Notice, though, the way that Paul introduces this account. He says, ‘Let the same mind be in you, that was in Christ’; in other words, think of your salvation in this way, as giving up the claim to self-sufficiency, as self-emptying, as looking beyond your own being, however glorious that may be, to its fulfilment in God.
Well, how do we do it? It would be good to have Paul here to ask. He offers some clues, though they may at first sight seem contradictory. He tells us to ‘work out [our] own salvation with fear and trembling.’ Apparently it is up to us. We should set about doing what he tells the Philippians to do: treat each other with respect, avoid squabbles, look after the interests of others. But that takes us back to salvation as a moral matter; and if we have the power to save ourselves through good actions, then we can live self-sufficient lives without any need of Christ.

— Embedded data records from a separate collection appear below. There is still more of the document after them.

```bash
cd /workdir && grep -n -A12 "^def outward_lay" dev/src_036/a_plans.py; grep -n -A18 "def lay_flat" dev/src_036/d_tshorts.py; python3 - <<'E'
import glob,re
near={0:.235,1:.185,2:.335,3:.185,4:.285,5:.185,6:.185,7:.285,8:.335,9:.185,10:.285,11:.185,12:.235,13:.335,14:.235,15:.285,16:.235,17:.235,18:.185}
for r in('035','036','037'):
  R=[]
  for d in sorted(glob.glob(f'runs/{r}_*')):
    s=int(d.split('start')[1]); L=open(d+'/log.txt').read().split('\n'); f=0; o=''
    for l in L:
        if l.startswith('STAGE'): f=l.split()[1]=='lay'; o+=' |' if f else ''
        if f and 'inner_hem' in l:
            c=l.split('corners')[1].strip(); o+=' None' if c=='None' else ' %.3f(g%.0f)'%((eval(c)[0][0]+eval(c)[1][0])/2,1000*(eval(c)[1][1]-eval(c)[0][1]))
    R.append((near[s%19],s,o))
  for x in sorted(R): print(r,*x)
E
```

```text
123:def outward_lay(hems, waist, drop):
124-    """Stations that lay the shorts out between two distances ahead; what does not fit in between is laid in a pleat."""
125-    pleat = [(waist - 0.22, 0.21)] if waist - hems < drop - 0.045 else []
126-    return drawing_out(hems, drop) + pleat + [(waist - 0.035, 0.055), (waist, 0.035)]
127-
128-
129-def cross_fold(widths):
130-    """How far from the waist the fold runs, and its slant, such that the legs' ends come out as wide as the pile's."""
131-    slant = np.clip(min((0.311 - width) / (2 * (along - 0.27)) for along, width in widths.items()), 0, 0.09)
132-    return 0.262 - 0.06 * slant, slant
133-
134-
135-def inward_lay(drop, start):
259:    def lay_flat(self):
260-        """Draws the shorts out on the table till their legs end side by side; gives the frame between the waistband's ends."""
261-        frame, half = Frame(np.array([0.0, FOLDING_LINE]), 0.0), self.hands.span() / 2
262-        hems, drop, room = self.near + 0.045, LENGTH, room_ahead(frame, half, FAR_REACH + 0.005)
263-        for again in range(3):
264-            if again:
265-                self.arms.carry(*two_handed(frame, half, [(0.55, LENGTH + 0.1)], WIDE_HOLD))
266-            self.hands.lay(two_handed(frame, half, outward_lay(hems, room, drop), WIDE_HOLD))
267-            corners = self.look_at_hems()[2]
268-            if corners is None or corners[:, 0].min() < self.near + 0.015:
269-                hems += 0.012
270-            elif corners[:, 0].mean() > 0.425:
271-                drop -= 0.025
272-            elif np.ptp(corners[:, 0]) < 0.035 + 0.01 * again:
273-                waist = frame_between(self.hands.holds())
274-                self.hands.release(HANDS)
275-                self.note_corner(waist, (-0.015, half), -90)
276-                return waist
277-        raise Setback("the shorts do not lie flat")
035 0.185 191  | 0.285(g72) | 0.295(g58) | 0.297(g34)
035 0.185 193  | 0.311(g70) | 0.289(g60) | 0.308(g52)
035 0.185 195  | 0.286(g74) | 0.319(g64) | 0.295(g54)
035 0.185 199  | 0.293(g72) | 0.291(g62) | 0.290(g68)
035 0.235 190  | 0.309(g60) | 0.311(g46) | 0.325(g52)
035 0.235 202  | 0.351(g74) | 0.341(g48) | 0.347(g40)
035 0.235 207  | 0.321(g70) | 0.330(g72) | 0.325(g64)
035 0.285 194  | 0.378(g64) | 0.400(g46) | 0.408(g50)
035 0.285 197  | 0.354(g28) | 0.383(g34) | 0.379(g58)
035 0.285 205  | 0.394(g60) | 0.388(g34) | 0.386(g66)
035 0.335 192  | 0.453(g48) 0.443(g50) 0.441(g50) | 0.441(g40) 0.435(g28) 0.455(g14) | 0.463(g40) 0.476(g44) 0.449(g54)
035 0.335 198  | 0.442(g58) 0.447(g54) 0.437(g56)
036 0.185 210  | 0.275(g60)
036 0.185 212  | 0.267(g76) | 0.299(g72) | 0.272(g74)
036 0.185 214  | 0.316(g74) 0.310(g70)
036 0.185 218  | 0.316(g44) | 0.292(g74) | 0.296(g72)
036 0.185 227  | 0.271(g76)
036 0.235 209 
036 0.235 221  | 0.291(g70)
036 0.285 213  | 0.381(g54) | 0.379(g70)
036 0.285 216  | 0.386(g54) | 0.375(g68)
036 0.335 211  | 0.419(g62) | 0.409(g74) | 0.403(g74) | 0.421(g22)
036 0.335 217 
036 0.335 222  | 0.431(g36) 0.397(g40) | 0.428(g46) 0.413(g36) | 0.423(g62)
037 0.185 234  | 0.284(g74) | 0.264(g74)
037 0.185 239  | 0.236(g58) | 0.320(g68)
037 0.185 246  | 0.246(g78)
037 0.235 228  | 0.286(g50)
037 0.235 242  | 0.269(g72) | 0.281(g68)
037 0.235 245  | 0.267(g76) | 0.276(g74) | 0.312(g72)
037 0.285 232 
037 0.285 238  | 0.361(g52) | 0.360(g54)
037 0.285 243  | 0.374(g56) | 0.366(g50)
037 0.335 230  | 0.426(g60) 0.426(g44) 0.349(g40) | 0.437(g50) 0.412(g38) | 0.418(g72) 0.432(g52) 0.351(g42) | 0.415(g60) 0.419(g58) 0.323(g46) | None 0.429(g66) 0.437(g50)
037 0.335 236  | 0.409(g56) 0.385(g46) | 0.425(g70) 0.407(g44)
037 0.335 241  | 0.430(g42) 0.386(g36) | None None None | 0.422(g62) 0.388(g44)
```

But he goes on, in the very next phrase, to say that ‘it is God who is at work in you, enabling you both to will and to work for his good pleasure.’ Yes, we have to lay out some effort; but this helps only because God has laid out some effort already. It is God who moves us toward salvation. Even the vaguest longing for wholeness, for completion, is God already working within us. For Paul it is impossible to draw a line between our being and the being of Christ, which is the being of God. If one of Paul’s great themes is salvation, his greatest is that the Christian shares the life of Christ. We are in Christ and Christ is in us, already leading us beyond ourselves to the fulfilment of our being. We no longer need to look for completeness within ourselves. Rather, we need the recognition that, because Christ has come close, our being is already extended in an infinite completeness toward God himself. And when we know that, we have wholeness and salvation.